L'économie allemande a continué d'augmenter en 2019 pour la dixième année consécutive. La dynamique conjoncturelle a toutefois bien ralenti, en raison notamment de la faiblesse de l'industrie. La performance économique a augmenté en 2019 de 0,6 %.[1] Certes, ceci représente plus que ce qui était attendu, mais beaucoup moins que lors des cinq dernières années, alors que le produit intérieur brut augmentait en moyenne de 2,0 % par an. Le nombre d'actifs a toutefois fortement augmenté de 400 000 personnes pour atteindre un niveau record de 45,3 millions de personnes actives.

Au début de l'année, l'économie allemande n'a pas encore surmonté sa phase de faiblesse structurelle. Face à la situation actuelle morose en ce qui concerne le commerce international, ce qui influence l'industrie, les secteurs des services et de la construction continuent à prospérer majoritairement. Pour ces raisons, le produit intérieur brut n'a que peu augmenté lors du deuxième semestre de 2019. Des améliorations se dessinent toutefois. Dans l'industrie, les entrées de commande et les chiffres d'affaires ont commencé ces derniers mois à se stabiliser à un niveau bas. Parallèlement, les prévisions commerciales se sont de nouveau légèrement améliorées. Cela indique que la conjoncture industrielle devrait bientôt atteindre un tournant. Cependant, les échanges extérieurs restent marqués par des incertitudes considérables.[2]

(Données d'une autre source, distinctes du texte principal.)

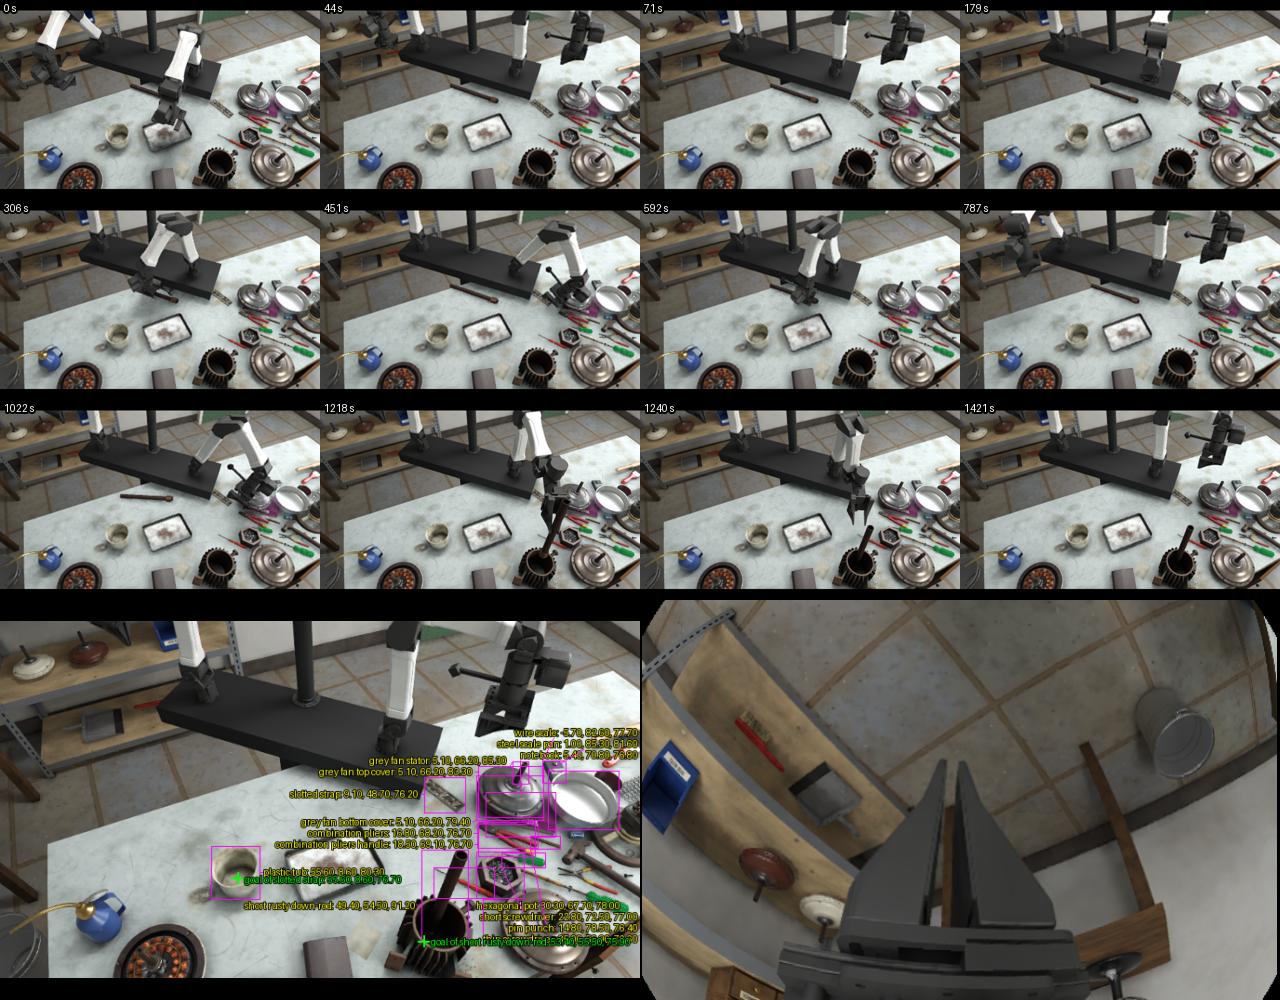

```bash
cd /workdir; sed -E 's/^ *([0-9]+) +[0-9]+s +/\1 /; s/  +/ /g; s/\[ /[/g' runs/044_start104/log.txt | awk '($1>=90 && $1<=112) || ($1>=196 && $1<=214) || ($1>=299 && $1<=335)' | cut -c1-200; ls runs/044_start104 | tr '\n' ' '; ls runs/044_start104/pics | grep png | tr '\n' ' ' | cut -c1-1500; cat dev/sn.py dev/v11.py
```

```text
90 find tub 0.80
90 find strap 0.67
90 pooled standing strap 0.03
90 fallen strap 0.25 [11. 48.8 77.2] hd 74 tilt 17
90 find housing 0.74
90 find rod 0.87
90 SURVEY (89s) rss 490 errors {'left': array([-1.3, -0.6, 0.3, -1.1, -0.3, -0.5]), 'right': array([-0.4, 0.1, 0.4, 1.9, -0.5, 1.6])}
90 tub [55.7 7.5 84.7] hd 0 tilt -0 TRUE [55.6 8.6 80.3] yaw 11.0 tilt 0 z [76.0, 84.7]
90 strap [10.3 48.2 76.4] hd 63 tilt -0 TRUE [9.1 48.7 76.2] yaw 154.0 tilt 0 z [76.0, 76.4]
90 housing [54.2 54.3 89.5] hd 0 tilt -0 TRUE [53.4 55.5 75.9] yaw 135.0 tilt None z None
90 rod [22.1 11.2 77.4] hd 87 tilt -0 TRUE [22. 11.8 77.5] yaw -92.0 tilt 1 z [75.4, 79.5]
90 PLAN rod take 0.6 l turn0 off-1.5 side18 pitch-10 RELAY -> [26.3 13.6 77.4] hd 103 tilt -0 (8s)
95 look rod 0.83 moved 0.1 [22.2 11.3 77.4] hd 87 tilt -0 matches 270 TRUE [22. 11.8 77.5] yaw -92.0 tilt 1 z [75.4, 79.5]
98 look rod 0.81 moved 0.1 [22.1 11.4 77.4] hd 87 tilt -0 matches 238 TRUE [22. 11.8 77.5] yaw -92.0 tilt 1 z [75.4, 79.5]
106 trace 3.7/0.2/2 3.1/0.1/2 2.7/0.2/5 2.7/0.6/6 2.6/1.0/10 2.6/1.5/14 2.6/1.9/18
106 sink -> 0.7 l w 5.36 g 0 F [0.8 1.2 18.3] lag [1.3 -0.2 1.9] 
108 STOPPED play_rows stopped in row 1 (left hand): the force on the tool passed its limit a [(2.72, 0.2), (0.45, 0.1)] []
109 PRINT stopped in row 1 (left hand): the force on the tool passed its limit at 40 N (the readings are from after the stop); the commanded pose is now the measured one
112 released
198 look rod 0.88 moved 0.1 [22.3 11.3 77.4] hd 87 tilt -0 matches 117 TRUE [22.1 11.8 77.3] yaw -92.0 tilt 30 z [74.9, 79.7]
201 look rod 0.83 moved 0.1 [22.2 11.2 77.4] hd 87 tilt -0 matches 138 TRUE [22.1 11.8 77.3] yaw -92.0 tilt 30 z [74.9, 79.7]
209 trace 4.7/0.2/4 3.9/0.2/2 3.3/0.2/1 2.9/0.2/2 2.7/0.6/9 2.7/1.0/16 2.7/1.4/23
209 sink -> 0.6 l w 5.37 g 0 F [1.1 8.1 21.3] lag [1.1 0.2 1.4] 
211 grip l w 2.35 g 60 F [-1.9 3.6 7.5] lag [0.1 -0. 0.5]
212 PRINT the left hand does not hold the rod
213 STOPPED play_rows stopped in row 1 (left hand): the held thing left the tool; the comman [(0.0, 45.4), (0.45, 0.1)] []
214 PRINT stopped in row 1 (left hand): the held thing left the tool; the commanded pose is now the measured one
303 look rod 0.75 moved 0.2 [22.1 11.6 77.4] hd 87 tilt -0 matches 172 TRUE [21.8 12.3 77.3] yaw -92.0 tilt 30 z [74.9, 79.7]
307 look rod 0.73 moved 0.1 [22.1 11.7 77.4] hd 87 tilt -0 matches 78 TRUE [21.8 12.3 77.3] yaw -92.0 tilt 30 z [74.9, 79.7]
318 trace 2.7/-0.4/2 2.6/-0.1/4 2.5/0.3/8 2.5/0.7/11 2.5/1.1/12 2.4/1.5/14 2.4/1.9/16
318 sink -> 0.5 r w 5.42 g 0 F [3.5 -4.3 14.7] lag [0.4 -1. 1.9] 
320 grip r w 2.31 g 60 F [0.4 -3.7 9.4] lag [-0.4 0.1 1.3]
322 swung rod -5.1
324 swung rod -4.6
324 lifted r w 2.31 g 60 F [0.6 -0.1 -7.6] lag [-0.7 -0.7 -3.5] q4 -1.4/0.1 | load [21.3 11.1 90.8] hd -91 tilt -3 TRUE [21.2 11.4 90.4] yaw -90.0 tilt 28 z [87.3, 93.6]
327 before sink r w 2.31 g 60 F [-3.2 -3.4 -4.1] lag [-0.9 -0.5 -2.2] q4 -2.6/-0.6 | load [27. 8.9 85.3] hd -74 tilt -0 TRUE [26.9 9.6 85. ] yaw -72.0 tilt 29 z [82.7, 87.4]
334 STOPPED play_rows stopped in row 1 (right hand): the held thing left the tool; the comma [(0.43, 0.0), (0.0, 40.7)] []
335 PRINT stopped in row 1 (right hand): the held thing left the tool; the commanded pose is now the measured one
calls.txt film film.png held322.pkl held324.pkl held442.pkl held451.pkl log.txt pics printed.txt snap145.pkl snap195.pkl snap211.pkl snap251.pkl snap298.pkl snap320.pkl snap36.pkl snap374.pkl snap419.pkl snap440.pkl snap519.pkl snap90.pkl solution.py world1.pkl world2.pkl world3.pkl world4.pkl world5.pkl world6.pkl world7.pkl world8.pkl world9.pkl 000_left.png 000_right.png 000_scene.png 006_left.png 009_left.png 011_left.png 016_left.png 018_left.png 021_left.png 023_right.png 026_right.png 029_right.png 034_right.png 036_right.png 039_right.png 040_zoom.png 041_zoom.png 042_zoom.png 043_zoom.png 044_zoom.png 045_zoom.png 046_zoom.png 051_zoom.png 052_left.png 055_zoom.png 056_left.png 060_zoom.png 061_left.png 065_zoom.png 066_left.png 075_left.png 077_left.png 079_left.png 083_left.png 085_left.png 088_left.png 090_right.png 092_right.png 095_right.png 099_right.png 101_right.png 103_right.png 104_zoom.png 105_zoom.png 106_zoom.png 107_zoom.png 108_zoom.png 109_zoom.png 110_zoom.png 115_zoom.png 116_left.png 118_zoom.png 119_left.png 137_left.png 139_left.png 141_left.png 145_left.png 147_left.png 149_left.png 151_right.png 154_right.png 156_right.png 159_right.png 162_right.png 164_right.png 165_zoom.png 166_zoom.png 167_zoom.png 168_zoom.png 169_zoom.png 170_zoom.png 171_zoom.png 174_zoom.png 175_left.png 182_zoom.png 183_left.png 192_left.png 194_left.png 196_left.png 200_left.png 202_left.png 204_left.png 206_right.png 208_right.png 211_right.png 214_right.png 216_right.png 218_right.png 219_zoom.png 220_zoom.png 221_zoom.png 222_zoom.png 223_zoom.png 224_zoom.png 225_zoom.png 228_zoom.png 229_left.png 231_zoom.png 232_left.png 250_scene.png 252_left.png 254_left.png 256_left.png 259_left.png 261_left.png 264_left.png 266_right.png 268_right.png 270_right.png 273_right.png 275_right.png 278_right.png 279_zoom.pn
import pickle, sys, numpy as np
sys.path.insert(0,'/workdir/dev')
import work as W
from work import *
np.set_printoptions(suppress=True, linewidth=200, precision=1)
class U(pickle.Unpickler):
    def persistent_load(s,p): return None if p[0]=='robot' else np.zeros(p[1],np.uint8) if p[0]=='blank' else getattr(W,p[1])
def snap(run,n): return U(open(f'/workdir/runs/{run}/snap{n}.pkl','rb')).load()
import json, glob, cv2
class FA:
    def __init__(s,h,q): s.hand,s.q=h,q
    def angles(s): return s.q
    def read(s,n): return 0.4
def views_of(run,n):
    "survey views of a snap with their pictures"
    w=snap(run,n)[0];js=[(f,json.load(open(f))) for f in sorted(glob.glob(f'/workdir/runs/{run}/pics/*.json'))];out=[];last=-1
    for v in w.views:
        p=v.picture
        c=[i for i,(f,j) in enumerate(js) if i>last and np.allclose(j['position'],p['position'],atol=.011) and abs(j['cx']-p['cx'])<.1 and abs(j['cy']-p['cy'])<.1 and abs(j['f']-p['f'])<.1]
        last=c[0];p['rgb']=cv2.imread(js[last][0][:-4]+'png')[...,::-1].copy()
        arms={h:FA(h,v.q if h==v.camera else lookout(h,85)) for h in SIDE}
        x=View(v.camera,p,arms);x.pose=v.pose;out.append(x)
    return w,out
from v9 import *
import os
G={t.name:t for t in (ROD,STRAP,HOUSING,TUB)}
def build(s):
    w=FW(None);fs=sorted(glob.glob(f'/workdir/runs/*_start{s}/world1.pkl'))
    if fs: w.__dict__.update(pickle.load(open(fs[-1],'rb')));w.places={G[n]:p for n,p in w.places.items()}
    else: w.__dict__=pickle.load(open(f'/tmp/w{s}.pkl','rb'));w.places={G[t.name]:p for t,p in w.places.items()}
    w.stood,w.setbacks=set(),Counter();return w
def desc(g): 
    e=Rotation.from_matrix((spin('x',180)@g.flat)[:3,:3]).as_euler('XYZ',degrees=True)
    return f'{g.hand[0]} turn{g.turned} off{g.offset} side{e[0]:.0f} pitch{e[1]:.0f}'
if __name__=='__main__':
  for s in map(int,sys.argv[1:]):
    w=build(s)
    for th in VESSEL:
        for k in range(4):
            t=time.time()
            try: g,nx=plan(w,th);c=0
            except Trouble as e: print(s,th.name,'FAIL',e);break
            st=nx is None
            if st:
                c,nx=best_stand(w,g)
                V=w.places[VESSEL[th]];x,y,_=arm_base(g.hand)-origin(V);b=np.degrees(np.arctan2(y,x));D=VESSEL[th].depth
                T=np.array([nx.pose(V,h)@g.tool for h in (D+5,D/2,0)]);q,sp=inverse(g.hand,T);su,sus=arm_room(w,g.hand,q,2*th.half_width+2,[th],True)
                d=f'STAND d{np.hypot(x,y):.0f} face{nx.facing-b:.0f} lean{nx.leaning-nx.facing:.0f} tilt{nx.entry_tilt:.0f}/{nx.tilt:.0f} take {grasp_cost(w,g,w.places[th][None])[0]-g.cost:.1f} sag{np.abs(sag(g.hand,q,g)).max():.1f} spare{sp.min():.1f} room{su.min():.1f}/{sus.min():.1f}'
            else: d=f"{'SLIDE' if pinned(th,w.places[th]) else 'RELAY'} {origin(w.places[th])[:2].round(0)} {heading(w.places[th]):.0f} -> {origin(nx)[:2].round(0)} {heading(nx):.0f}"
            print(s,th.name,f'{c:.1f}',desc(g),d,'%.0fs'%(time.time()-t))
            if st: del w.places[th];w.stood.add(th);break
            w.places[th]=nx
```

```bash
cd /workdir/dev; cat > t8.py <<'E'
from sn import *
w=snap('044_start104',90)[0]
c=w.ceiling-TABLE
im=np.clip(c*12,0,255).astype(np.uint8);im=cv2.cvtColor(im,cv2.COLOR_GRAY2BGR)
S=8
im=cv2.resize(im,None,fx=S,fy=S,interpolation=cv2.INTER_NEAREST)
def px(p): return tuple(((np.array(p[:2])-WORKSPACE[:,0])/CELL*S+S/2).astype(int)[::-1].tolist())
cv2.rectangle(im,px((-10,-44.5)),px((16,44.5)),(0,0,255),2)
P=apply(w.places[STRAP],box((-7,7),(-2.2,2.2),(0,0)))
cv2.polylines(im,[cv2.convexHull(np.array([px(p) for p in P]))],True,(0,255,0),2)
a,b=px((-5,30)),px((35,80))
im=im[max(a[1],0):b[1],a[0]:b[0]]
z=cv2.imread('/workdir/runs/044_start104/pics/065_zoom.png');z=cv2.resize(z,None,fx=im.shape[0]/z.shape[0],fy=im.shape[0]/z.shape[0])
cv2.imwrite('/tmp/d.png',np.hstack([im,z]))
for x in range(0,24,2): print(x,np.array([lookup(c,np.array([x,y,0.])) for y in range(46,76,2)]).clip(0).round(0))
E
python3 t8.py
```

L'économie mondiale est encore influencée par une baisse de la conjoncture industrielle, notamment en raison de politiques protectionnistes. Ainsi, la production industrielle mondiale a légèrement diminué en octobre par rapport au mois précédent et est passée pour la première fois depuis la crise financière sous le niveau de l’année précédente. Parallèlement, le commerce mondial de biens a enregistré pour la première fois en dix ans un recul pour cette année malgré une légère augmentation en octobre. L'indice composite des directeurs d'achat de J. P. Morgan / IHS Markit pour l'économie mondiale a certes conclu l'année 2019 avec un nouvelle hausse, mais l'indice partiel pour l'industrie a légèrement faibli et se trouve maintenant juste au-dessus du seuil de croissance de 50 points. Au vu des indicateurs présentant la situation actuelle, les organisations internationales prévoient un développement légèrement ralenti mais tout de même positif de l'économie mondiale pour l'année en cours et l'année prochaine.

Avec la faiblesse de l'économie mondiale, les exportations allemandes ont stagné. Les perspectives pour ces exportations restent modérées. Par rapport au mois précédent, les exportations de biens et de services ont diminué fortement de 3,8 % en novembre après correction des variations saisonnières et à prix courants. Toutefois, comparées sur deux mois, elles ont enregistré une légère croissance de 0,1 % qui, avec des prix à l'exportation stables, devrait s'avérer similaire en termes réels. Les attentes en matière d'exportations établies par l'institut ifo de décembre 2019 reflètent, avec un solde légèrement positif, les attentes optimistes des dix derniers mois. Les importations de biens et de services ont fortement chuté en novembre après correction des variations saisonnières et à prix courants (-2,5 %) par rapport à octobre et, comparées sur deux mois, ont aussi légèrement diminué (-0,3 %).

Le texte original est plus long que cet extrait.